Uma comitiva composta por administradores municipais da província do Huambo, partiu na quarta-feira, 12 de Agosto, com destino à província do Namibe, para participar na II edição da Semana do Desenvolvimento Local, a decorrer no município de Moçâmedes, numa iniciativa promovida pelo Ministério da Administração do Território.
A comitiva é coordenada pelo Administrador Municipal do Huambo, Francisco Jamba Kata, e leva para o certame um conjunto de propostas ligadas ao desenvolvimento local, com destaque para o agronegócio, a melhoria das vias de acesso e o reforço das condições para o escoamento da produção agrícola.
Entre as principais preocupações está a necessidade de melhorar as vias secundárias e terciárias que ligam as zonas de produção agropecuária aos centros de consumo, consideradas fundamentais para o aumento da produção interna.
O Administrador Municipal da Caála, Rúben Etome, destaca, por sua vez, o potencial do município no domínio do agronegócio e da agro-indústria, tendo em conta a sua localização estratégica e os projectos de infra-estruturação previstos, entre os quais a plataforma logística.
A participação da delegação do Huambo enquadra-se assim, numa perspectiva de partilha de experiências e apresentação de soluções para os principais desafios dos municípios, colocando o desenvolvimento local e o bem-estar das populações no centro das discussões.

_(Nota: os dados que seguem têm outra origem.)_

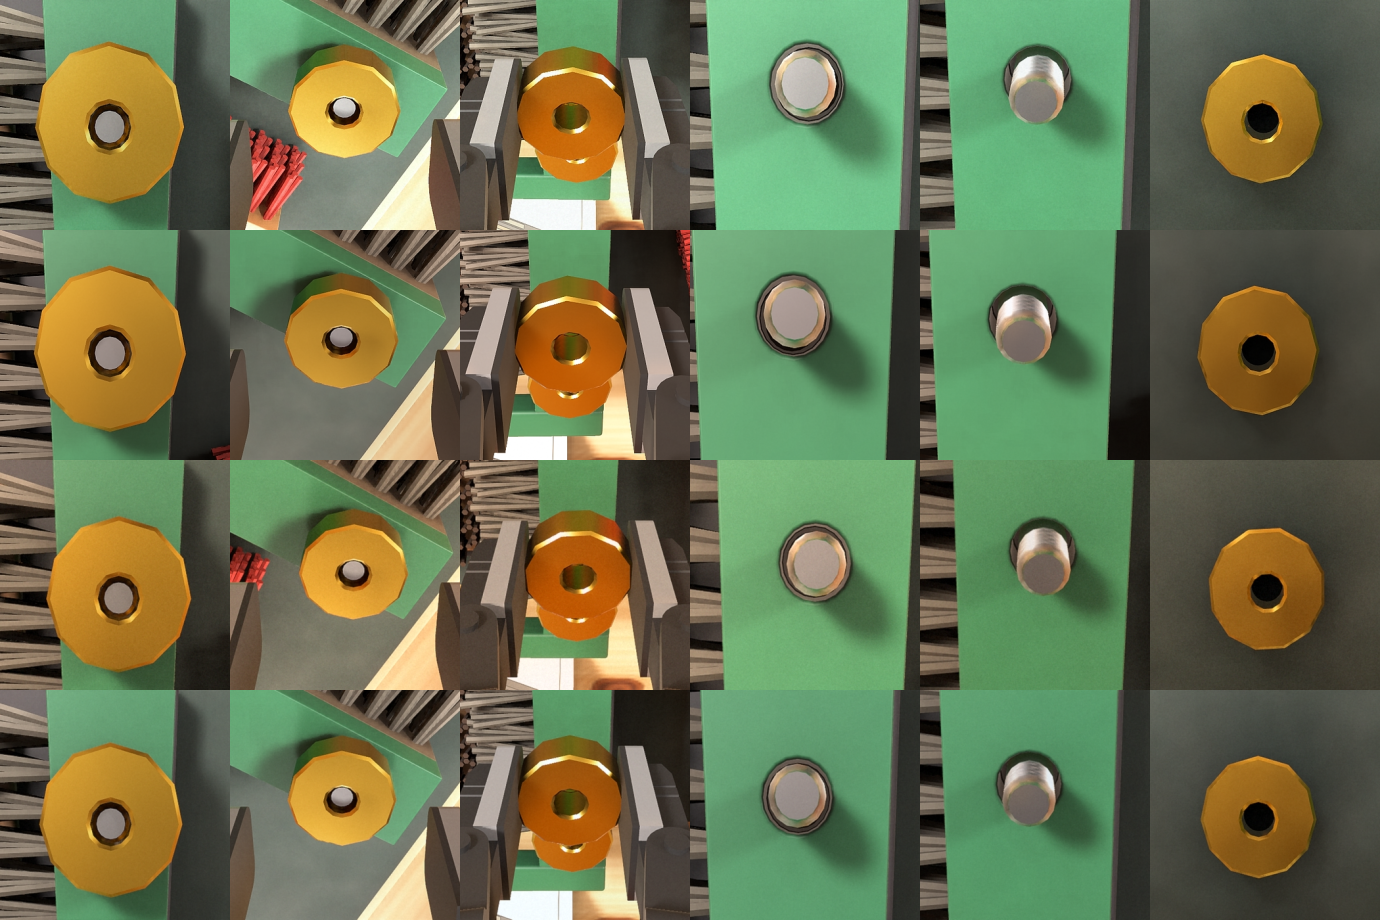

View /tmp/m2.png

A Província do Huambo leva, deste modo, para o Namibe uma agenda centrada no agronegócio, na melhoria das infra-estruturas, na mecanização agrícola e na criação de melhores condições para o desenvolvimento económico e social dos municípios.
O evento com duração de dois dias, que vai reunir administradores municipais, governadores provinciais e responsáveis dos órgãos auxiliares do Titular do Poder Executivo, é será uma oportunidade para analisar os principais desafios da governação local e definir estratégias capazes de impulsionar o desenvolvimento sustentável dos municípios.
Os participantes vão abordar questões ligadas à melhoria da prestação dos serviços públicos, ao desenvolvimento socioeconómico local, à gestão municipal e ao reforço da articulação entre a Administração Central e a Administração Local do Estado.